The first parlous error set in motion the tragic failures long before the two mothers had even conceived their babies.

In July 2015, a contractor for medical supply company BOC Ltd incorrectly installed the gas pipes in one of the hospital’s operating theatres. BOC also failed to properly test and commission the pipes, found the report.

It was all the more tragic considering the hospital decided to install the pipes to protect newborns, after after a gas cylinder ran out of oxygen as staff attempted to resuscitate a baby in January 2014.

“[T]here were failings in the installation of the piping, by BOC,” chief health officer Kerry Chant said at a press conference on Saturday.

Existing pipe work supplying nitrous oxide had been mislabelled as oxygen, the report read.

If correct procedures were followed  when the gas was installed in July 2015 the error would have been identified, it concluded.

“That commissioning and testing process was also flawed … so you have the combination of those two errors that led to this fatal incident,” Dr Chant said.

South West Sydney Local Health District, which oversees the hospital, and BOC failed to comply with national standards for installing medical gas, the report found.

“Clearly we have failed the families [of the babies],” she said.

The Ghanem family were “deeply distressed” by the report’s findings, their lawyer Stephen Mainstone said in a statement on Saturday.

“If proper procedures had been followed regarding the installation and testing of the gases, this tragedy would not have occurred,” he said.

The family’s pain and suffering had been further exacerbated by the health minister’s insistence on providing the interim and final reports to them without giving them sufficient time to properly consider the findings before she released them publicly, Mr Mainstone said.

“The minister has continually stated she is deeply sorry for the pain and suffering caused to the family.
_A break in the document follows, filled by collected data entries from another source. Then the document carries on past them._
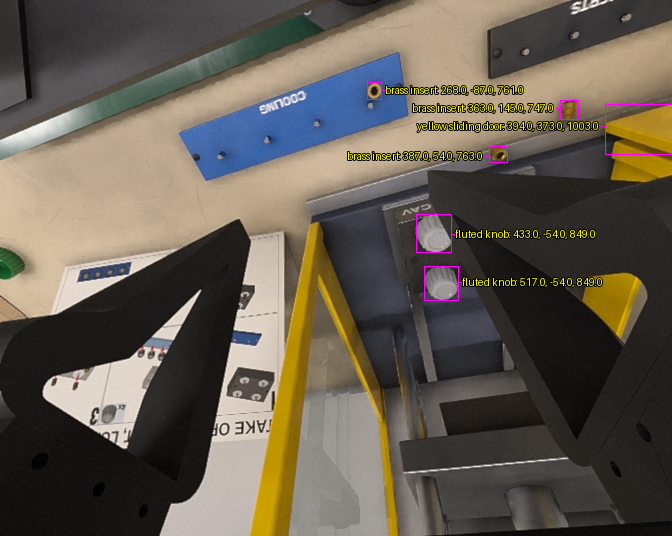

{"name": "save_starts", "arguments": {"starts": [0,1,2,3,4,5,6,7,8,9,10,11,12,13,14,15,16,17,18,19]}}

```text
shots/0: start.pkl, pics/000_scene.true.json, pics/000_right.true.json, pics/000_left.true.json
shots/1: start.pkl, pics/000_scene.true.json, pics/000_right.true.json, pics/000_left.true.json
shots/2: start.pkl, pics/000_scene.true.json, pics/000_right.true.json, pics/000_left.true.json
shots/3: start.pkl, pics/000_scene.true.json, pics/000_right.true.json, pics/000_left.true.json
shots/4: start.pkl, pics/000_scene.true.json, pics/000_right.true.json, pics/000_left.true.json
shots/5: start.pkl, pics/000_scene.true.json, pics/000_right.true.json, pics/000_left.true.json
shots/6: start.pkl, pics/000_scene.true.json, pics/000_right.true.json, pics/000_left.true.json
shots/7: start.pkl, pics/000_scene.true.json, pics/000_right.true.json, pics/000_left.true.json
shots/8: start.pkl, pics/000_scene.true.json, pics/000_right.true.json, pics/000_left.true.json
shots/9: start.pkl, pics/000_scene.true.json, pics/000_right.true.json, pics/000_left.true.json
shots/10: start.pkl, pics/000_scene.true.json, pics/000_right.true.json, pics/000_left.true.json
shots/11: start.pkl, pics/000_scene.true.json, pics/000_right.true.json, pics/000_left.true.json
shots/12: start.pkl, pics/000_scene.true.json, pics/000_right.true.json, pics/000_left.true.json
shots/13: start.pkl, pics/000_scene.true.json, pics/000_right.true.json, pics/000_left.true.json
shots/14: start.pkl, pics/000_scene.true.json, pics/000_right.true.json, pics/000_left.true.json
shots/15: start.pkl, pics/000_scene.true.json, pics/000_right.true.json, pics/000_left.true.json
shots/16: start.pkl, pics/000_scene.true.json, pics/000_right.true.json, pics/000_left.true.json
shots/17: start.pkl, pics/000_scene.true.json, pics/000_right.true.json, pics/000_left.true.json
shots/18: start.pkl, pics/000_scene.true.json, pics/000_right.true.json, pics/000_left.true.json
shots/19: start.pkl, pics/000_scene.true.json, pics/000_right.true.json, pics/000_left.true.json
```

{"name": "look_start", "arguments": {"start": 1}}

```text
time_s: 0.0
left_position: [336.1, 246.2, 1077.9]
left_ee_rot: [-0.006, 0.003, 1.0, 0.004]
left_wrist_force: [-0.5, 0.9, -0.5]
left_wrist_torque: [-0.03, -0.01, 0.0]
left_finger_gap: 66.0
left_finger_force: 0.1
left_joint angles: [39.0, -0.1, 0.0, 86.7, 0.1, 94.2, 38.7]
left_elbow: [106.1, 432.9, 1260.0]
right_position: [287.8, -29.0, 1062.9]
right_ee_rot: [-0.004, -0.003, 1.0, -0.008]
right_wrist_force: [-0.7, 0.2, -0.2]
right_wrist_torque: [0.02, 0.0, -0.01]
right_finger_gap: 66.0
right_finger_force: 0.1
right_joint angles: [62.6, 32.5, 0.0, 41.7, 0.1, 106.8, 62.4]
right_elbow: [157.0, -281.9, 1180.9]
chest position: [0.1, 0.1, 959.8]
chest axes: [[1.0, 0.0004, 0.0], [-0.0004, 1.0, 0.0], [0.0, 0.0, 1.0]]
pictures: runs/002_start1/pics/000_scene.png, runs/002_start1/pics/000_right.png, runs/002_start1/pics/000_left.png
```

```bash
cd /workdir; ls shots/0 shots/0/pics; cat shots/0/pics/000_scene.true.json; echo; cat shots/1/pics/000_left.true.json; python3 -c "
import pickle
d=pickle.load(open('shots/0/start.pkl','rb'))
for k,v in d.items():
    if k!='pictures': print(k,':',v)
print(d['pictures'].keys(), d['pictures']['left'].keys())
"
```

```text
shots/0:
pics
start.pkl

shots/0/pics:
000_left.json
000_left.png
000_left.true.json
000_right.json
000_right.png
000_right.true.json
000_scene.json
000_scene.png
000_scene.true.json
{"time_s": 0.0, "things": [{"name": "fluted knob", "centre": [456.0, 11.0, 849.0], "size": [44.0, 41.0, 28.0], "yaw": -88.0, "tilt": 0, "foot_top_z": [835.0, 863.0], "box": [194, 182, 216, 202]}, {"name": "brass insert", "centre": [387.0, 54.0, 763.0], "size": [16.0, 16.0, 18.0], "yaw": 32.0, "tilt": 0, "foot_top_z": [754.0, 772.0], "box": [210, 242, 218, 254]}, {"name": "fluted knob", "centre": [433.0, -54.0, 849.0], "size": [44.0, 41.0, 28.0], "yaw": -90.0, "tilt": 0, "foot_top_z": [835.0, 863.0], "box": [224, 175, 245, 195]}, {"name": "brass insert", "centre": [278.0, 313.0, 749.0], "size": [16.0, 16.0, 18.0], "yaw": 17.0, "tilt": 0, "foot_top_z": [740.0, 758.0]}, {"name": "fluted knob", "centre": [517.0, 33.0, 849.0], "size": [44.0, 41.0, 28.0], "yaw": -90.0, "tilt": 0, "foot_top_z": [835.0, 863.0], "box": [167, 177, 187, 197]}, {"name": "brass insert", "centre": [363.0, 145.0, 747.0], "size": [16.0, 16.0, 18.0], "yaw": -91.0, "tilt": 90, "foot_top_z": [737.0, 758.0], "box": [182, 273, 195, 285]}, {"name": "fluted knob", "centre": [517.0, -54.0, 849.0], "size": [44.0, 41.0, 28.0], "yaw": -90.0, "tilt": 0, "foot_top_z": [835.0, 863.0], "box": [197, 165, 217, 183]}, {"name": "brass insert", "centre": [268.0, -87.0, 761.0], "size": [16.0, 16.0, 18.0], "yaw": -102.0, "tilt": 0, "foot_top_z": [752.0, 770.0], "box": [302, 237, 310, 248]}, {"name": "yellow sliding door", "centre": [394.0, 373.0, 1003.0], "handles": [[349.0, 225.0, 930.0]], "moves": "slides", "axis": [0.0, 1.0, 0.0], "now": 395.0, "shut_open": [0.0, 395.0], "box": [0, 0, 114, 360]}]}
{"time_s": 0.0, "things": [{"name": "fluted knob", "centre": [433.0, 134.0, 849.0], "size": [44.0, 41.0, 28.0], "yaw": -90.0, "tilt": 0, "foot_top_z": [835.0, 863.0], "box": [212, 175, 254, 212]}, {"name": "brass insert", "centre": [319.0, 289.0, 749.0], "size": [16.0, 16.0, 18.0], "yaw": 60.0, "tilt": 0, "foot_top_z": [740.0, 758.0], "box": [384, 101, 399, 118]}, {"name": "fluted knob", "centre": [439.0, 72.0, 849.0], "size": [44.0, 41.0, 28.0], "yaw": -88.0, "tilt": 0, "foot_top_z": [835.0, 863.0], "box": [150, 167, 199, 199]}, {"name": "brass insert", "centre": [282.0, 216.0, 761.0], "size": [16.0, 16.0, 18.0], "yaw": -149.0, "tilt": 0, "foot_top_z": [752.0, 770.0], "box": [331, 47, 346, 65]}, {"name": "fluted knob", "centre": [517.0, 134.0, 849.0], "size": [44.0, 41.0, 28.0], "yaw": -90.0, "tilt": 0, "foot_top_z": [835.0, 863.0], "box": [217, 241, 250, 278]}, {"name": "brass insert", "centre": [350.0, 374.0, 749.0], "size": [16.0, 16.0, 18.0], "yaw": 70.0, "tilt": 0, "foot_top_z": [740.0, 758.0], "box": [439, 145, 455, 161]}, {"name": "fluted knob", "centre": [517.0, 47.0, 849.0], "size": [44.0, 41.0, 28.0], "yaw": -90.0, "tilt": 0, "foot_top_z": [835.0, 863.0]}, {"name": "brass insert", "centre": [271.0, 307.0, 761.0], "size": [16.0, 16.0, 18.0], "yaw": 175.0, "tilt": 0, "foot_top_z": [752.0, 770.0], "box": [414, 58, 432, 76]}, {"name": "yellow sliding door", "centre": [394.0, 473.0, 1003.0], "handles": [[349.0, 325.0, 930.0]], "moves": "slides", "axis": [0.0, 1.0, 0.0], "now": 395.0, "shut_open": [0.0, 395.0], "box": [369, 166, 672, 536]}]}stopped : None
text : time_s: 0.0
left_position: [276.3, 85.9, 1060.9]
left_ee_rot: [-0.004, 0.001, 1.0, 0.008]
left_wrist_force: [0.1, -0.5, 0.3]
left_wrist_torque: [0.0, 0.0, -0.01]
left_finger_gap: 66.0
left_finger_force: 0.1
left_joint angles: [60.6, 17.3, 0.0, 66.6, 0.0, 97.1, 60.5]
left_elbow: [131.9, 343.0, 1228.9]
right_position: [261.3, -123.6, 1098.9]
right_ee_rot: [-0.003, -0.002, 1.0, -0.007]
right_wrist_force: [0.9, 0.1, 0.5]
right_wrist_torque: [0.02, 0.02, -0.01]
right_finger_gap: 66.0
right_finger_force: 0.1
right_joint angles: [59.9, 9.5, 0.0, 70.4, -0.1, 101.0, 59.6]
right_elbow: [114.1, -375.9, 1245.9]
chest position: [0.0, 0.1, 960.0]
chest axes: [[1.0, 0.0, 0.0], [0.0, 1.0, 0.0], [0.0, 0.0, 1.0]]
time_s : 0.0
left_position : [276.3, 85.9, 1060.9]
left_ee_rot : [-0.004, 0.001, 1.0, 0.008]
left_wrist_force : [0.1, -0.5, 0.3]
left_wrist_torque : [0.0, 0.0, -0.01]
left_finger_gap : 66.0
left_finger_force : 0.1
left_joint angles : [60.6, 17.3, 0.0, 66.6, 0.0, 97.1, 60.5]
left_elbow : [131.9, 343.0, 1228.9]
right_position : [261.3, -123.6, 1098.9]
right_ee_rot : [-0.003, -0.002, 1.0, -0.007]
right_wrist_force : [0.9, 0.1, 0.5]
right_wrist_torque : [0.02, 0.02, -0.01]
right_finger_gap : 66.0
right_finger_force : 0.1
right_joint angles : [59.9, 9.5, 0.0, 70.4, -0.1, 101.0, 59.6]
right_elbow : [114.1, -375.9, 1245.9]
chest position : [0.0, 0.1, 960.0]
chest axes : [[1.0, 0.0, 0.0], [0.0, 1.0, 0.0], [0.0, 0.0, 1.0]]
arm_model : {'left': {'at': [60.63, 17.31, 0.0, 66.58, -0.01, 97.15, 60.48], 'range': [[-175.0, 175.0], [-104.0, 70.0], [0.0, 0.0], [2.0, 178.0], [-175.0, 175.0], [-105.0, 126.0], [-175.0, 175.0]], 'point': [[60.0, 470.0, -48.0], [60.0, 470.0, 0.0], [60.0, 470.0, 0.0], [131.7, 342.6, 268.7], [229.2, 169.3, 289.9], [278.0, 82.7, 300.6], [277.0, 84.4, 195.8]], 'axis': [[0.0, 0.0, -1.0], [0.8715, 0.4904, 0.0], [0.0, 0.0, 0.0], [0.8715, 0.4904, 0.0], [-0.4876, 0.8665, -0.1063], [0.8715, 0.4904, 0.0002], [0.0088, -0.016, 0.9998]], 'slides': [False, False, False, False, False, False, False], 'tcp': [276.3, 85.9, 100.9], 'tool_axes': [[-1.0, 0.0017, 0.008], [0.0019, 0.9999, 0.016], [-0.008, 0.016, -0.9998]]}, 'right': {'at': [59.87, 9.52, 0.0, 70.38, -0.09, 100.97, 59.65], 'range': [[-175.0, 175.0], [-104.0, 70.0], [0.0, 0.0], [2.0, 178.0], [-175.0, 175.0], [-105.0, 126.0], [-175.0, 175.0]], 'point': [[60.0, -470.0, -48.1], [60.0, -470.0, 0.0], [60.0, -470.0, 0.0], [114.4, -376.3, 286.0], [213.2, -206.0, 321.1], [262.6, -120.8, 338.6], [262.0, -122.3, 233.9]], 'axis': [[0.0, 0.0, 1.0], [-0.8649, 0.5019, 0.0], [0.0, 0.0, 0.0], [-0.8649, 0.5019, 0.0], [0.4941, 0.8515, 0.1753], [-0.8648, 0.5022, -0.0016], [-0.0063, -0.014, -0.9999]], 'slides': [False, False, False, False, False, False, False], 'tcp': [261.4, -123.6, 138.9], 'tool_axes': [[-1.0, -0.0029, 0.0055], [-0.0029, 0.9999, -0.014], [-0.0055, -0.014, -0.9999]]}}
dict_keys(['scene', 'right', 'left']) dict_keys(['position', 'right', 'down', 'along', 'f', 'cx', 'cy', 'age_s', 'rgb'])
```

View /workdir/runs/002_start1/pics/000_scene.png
The timeliness of the release of these reports has done nothing to relieve that,” he said.

Mr Mainstone received the report via email at roughly 11.30am on Friday.

The family had not had the chance to see the report, and would not have time to process its contents before its was released on Saturday, Mr Mainstone said.

Health Minister Jillian Skinner did not front the press conference with Dr Chant. Her office said the Minister has apologised for the pain and suffering caused to the families. She did however briefly appear for TV cameras later in the day.

Opposition leader Luke Foley said it was “utterly outrageous” that Ms Skinner did not “front up” and she should be dumped immediately.

“I find it disgraceful that the government slips out a report through a public servant on a weekend,” Mr Foley said.

“Babies have been gassed in a NSW hospital … It is frankly a disgrace that neither Mike Baird or Jillian Skinner is standing up today,” he said.

The Health ministry has taken charge of continuing investigations into to whether further disciplinary action is needed, Dr Chant told the press conference.

Two employees have been stood down over the errors, a senior health bureaucrat and former general manager at the hospital, and a biomedical engineer.

An additional 13 people have been interviewed over the course of the investigation and a range of other people have been flagged for further interviews.

The Health ministry has taken charge of continuing investigations into to whether further disciplinary action is needed, Dr Chant said.

“It is important that we afford those individuals procedural fairness,” she said.

“The report also identifies that there is problems with the level of governance in relation to the commissioning of the clinical infrastructure of Bankstown Lidcombe Hospital and that need further investigation,” she added.

The report made several recommendations, including a separation between the person who installs the gas and the person who tests the installation.

SWLHD has been put on “performance watch” to ensure recommendations were implemented, she said.

“We are taking step to further strengthen our system to ensure the public has confidence that this will not happen again,” Dr Chant said.

In a statement on Saturday, Ms Skinner said: “The public can be assured the health system is safe”.

“The Ministry of Health will accept all recommendations raised in the Chief Health Officer’s final report to ensure this tragic error can never happen again.”